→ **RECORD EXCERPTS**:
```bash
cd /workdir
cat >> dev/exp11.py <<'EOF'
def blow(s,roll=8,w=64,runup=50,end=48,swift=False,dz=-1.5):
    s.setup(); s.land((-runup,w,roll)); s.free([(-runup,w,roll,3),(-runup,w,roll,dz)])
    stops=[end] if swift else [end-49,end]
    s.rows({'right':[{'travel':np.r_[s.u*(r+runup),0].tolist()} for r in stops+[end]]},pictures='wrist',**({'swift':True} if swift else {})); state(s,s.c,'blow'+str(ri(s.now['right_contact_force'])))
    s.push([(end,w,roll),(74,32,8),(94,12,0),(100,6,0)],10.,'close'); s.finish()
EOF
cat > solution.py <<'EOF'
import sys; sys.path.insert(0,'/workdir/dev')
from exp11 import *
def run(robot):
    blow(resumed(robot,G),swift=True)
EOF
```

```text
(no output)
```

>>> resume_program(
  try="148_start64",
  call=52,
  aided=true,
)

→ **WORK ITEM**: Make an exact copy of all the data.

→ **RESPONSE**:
```bash
cd /workdir
cat >> dev/exp11.py <<'EOF'
def blow(s,roll=8,w=64,runup=50,end=48,swift=False,dz=-1.5):
    s.setup(); s.land((-runup,w,roll)); s.free([(-runup,w,roll,3),(-runup,w,roll,dz)])
    stops=[end] if swift else [end-49,end]
    s.rows({'right':[{'travel':np.r_[s.u*(r+runup),0].tolist()} for r in stops+[end]]},pictures='wrist',**({'swift':True} if swift else {})); state(s,s.c,'blow'+str(ri(s.now['right_contact_force'])))
    s.push([(end,w,roll),(74,32,8),(94,12,0),(100,6,0)],10.,'close'); s.finish()
EOF
cat > solution.py <<'EOF'
import sys; sys.path.insert(0,'/workdir/dev')
from exp11 import *
def run(robot):
    blow(resumed(robot,G),swift=True)
EOF
```

```text
(no output)
```

>>> resume_program(
  try="148_start64",
  call=52,
  aided=true,
)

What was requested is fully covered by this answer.